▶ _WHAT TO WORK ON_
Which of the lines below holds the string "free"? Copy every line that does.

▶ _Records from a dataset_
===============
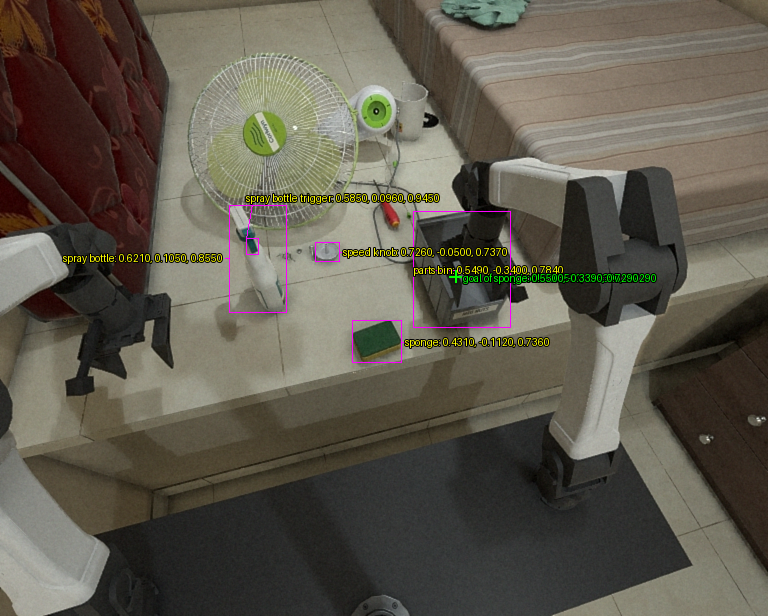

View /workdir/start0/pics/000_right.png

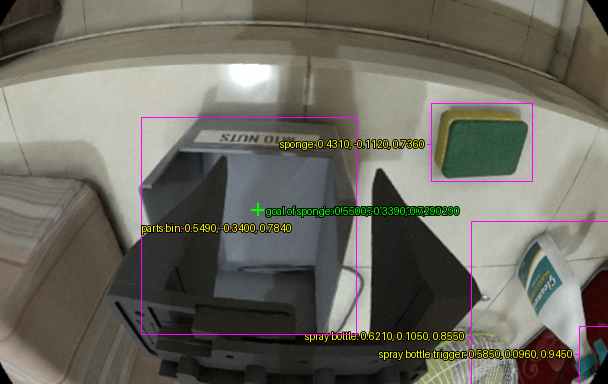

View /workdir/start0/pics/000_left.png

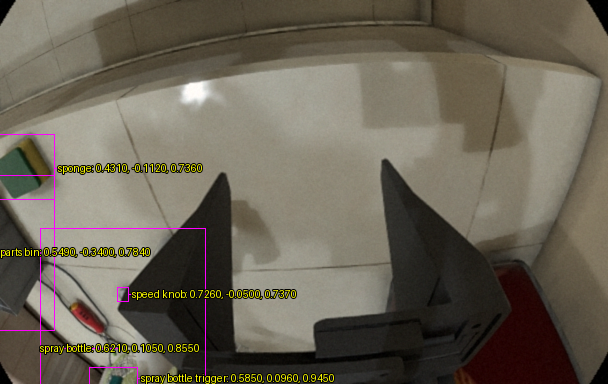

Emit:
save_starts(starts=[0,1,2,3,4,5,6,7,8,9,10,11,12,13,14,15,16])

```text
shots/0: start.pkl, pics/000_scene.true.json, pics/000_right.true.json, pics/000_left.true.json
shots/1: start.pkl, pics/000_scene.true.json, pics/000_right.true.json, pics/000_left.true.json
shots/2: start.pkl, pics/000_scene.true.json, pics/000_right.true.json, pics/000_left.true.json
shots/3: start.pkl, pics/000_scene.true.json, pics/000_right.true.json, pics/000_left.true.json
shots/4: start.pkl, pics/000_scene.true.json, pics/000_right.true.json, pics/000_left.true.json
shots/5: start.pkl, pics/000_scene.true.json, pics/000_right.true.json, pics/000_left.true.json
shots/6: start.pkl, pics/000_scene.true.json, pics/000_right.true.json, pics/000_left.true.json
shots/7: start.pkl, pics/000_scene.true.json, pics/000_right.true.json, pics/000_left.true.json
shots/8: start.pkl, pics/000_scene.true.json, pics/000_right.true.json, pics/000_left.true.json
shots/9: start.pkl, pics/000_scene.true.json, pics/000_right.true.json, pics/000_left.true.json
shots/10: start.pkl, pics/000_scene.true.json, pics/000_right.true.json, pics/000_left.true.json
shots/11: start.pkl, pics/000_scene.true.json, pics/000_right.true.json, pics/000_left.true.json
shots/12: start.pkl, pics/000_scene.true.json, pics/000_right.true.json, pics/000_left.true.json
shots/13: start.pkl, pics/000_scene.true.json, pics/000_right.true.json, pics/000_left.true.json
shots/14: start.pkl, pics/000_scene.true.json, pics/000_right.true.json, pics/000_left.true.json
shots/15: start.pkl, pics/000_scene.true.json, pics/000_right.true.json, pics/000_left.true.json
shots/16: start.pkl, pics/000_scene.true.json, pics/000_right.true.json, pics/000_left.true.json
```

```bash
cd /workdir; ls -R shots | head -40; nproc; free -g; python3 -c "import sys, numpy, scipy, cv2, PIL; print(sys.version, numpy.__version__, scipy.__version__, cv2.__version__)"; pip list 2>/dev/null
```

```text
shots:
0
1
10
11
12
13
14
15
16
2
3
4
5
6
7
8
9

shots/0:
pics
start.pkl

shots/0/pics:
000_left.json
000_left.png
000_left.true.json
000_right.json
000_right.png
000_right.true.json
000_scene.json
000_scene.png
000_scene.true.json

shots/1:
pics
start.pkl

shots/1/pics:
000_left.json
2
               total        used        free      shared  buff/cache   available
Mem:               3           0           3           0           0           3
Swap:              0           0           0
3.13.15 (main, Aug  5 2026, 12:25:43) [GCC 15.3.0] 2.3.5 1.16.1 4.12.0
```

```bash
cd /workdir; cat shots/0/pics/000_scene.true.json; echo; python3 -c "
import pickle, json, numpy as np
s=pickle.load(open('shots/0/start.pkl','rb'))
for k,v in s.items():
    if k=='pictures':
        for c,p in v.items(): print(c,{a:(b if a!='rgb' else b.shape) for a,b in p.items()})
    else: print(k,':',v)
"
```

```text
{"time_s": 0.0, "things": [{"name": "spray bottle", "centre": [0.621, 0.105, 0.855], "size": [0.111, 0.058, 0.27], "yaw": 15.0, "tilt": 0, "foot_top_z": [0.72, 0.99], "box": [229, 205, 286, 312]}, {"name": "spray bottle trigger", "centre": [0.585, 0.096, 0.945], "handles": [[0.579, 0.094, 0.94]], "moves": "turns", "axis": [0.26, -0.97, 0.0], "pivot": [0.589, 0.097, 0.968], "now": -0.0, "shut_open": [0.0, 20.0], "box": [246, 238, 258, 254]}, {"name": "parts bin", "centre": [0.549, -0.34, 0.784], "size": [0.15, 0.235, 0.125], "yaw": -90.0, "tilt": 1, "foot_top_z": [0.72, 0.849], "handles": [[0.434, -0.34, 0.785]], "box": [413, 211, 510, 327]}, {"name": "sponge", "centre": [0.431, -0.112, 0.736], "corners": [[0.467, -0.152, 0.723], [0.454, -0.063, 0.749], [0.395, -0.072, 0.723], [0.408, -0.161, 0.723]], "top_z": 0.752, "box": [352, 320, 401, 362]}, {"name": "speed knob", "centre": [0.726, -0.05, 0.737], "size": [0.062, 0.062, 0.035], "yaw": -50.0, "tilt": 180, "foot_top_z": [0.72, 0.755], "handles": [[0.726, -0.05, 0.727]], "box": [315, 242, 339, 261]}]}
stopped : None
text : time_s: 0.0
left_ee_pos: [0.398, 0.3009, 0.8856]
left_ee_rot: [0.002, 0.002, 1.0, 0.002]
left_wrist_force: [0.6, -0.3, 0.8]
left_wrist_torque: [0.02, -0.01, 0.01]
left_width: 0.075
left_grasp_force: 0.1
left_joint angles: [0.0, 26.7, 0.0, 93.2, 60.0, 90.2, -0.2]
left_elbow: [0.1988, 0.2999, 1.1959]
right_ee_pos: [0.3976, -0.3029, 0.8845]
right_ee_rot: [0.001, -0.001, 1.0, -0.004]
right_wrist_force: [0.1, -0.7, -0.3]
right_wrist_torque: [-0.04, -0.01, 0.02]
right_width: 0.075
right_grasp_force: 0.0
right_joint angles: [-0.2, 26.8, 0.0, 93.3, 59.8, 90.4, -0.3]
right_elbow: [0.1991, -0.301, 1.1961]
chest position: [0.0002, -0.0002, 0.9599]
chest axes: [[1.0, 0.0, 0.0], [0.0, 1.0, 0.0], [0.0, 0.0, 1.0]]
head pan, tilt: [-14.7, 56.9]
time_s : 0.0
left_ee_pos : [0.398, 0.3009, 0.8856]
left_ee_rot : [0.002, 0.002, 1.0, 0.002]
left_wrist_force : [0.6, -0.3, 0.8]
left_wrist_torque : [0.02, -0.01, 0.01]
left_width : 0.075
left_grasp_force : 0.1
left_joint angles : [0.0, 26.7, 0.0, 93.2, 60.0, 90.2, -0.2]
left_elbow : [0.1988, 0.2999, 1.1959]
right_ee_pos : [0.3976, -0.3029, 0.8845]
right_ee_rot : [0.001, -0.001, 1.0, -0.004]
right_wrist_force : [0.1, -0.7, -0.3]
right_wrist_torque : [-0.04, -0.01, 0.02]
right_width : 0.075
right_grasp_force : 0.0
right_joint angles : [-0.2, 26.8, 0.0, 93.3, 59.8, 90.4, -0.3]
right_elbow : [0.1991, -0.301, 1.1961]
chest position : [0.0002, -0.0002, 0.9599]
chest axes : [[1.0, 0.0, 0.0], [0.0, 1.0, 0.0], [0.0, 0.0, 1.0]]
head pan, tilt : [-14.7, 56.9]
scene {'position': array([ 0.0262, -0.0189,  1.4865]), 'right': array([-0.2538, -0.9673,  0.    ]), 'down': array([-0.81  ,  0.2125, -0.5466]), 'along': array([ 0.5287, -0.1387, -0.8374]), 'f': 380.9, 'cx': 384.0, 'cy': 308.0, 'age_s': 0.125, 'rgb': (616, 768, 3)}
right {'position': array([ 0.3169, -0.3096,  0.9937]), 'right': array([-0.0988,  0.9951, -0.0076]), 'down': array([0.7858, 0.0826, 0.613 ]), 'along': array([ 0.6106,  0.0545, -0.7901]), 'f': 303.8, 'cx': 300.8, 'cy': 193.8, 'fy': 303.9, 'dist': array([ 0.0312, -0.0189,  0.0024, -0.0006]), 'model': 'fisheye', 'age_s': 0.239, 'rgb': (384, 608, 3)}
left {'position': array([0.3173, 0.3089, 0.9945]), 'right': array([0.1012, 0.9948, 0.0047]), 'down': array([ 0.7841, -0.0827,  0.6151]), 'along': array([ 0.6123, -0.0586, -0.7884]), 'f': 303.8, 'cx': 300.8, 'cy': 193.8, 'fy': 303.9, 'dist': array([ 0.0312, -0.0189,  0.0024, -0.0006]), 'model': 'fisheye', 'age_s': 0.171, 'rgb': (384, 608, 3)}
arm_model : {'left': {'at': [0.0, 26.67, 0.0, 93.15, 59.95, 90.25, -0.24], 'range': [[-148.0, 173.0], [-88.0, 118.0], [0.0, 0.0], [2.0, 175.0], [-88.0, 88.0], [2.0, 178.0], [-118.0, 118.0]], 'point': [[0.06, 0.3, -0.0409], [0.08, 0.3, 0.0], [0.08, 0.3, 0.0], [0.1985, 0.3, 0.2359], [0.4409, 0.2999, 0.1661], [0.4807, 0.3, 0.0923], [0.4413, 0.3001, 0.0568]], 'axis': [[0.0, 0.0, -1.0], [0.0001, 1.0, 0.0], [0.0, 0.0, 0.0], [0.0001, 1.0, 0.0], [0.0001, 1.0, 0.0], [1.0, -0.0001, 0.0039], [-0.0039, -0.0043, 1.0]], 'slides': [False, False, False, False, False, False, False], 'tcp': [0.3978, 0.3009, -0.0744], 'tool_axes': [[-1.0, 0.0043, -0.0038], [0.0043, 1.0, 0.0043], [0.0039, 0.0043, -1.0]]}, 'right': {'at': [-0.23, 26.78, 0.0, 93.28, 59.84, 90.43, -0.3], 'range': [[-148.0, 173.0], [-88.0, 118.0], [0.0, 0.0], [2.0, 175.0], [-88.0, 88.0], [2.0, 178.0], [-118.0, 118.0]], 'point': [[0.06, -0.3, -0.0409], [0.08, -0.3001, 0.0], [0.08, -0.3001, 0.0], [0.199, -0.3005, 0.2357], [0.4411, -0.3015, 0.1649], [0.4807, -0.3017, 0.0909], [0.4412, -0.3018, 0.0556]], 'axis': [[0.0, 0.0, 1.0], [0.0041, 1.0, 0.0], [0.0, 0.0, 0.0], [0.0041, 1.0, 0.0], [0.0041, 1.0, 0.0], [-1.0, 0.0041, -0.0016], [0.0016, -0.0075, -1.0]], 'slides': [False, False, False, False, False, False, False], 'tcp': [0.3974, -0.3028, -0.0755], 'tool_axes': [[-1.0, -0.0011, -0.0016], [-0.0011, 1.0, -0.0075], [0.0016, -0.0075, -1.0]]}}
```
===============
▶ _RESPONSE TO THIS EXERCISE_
cd /workdir; ls -R shots | head -40; nproc; free -g; python3 -c "import sys, numpy, scipy, cv2, PIL; print(sys.version, numpy.__version__, scipy.__version__, cv2.__version__)"; pip list 2>/dev/null
               total        used        free      shared  buff/cache   available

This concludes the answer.